En la época de elecciones va al choclón, especie de club,
donde unos cuantos oradores de plazuela le hablan de sus derechos, le adulan y
le embriagan. En época de guerra marcha a batirse no por Chile, eso es pura
fantasía de los muchos Vicuñas Mackennas de aquella nación, sino por la
esperanza del botín, del saqueo, del asesinato y del incendio.
Los ricos lo tratan con el más soberano desdén y le obligan
a ejecutar rudo trabajo, o le pagan miserable soldada; los dueños de haciendas
y propiedades rústicas le odian y le temen. Es cosa común en aquel país, que
se presenten en una de esas estancias, diez, doce y quince hombres armados, y
sin previa intimación entren a sangre y fuego en la casa, se lleven cuanto hay
en ella de valor y dejen tendidos en lagos de sangre a los dueños, sin respetar
ni las edad ni el sexo de las víctimas. Llenos están siempre los grandes
diarios de Santiago y Valparaíso, de relatos espeluznantes y dolorosos de esta
clase. Los soldados que salen a perseguir a los bandidos, fraternizan muchas
veces con ellos y les ayudan a cometer sus fechorías.

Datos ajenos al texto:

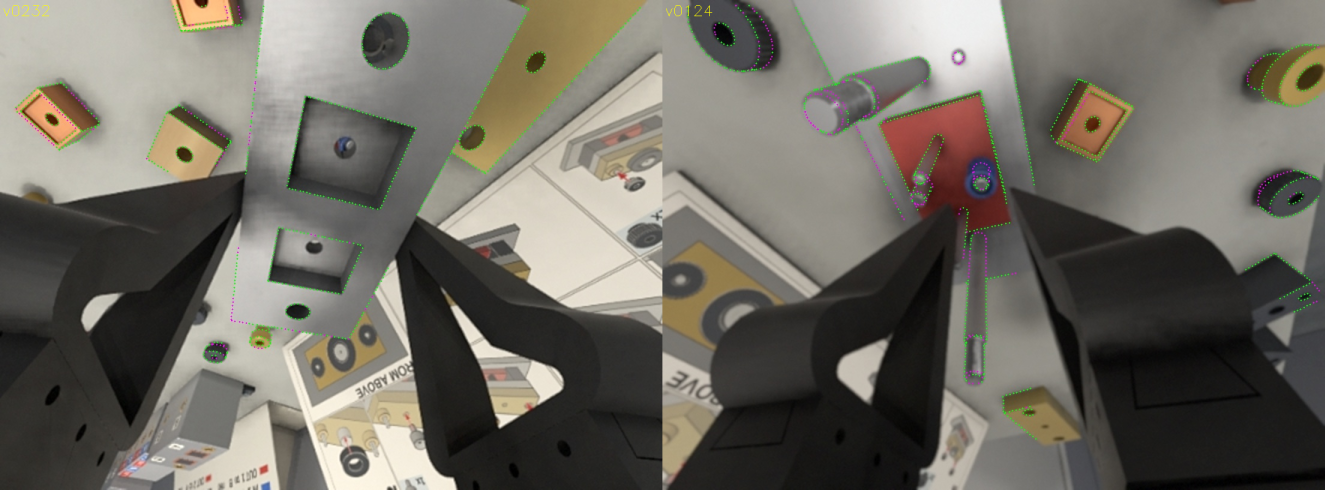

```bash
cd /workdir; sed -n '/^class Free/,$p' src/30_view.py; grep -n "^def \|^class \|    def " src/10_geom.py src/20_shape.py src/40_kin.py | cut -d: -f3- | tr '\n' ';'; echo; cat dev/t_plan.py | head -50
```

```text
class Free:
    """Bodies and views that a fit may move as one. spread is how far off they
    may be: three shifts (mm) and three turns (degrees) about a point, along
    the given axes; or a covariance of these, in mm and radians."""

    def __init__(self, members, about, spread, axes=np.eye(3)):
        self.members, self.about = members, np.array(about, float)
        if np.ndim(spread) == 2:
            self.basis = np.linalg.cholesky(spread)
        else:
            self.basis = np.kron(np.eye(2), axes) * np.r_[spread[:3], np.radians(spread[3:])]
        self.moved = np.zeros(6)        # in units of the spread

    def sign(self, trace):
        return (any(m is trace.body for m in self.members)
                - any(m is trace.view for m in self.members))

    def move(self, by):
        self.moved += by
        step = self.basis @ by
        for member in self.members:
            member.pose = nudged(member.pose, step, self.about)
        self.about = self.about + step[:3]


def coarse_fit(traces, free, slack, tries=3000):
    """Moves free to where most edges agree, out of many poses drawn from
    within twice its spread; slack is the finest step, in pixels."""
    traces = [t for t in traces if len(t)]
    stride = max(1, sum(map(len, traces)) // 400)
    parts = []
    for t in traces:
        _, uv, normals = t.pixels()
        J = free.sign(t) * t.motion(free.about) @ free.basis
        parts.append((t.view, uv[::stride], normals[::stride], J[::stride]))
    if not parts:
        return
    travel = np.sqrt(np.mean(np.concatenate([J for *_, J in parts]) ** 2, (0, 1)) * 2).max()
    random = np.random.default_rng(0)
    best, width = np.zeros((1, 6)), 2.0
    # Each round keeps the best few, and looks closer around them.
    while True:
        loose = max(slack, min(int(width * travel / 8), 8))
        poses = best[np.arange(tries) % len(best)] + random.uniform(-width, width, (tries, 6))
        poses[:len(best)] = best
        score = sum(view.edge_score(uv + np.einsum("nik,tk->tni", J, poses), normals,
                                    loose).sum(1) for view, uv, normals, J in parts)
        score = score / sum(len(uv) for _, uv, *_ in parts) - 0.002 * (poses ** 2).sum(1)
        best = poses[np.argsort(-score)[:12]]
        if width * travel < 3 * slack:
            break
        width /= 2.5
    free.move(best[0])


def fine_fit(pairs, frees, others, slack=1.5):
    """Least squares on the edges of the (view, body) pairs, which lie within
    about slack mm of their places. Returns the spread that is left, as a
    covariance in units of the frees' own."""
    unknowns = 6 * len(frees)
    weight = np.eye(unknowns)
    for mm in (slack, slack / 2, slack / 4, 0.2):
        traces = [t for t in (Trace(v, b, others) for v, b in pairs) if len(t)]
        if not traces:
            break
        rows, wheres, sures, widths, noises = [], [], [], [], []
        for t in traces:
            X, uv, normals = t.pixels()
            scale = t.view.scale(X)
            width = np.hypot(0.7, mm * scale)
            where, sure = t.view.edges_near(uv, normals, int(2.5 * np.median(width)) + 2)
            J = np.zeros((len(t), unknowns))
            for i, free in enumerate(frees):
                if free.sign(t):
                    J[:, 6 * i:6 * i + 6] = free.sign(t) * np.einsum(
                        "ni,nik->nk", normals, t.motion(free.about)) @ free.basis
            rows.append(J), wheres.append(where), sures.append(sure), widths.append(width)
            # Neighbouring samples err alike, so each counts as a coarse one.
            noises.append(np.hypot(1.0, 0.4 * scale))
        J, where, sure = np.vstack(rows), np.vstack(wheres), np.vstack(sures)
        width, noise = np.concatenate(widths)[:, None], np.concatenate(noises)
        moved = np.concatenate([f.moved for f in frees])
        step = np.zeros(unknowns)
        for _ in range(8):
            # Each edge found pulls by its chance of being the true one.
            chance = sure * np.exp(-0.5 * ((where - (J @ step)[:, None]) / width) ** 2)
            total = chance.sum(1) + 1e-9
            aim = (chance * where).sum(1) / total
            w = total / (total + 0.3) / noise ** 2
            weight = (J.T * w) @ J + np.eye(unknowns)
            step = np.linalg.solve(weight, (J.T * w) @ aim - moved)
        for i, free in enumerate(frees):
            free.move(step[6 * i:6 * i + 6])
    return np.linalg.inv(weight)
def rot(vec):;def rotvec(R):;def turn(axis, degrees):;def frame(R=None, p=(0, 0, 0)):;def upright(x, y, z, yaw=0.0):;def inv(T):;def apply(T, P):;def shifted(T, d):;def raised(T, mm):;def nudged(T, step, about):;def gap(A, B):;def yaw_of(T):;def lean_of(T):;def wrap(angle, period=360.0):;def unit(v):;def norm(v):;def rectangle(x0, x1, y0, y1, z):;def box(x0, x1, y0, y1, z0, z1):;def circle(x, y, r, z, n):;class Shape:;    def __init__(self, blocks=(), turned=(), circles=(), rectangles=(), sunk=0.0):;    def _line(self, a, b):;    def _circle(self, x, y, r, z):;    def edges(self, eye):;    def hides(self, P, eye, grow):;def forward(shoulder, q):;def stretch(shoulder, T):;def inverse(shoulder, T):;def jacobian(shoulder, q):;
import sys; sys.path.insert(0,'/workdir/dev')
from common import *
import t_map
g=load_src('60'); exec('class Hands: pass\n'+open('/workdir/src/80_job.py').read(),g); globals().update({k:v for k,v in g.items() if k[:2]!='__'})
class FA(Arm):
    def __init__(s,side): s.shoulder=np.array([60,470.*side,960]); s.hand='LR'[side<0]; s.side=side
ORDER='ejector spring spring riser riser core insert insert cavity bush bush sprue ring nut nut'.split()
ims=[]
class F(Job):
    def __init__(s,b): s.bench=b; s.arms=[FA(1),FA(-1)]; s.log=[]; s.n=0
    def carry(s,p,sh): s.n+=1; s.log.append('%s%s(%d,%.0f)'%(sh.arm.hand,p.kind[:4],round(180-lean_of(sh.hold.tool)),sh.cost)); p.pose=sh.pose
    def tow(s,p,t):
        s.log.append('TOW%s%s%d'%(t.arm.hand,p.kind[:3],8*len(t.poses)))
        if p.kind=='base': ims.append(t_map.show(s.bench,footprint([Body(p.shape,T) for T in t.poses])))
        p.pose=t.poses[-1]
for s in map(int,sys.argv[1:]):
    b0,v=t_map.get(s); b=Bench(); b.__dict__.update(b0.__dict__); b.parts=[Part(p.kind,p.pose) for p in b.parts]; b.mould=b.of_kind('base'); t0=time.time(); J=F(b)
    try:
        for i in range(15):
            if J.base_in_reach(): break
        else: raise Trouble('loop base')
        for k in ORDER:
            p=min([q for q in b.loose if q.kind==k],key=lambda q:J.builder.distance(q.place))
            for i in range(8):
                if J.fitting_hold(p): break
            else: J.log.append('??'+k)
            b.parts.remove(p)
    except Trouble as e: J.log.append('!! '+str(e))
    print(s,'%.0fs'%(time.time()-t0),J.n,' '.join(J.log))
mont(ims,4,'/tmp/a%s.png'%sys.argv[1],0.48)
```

Después de la toma de Lima fue cuando el roto desplegó, en
las campañas del centro, todo su instinto de ave de rapiña o de felino de las
selvas.
Los escritores que han escrito antes que nosotros sobre
estas cosas, han relatado lo ocurrido en varios puntos de la sierra y la
venganza tomada por los indios peruanos de los crímenes horrorosos de los
invasores.
No soñó sin duda la imaginación calenturienta de Dante
Allighieri lo que pasó en Vilca. Tan sólo en la época de la revolución francesa
pueden hallarse escenas de desolación como las de aquel día. No las repetiremos
para que no se crea que existe un plan preconcebido de acusaciones contra
Chile. A los cuarenta años se miran los sucesos con cierta claridad que no
existe en la juventud. La vejez, madre de la muerte, nos hace razonar con más
imparcialidad sobre las cosas de la vida.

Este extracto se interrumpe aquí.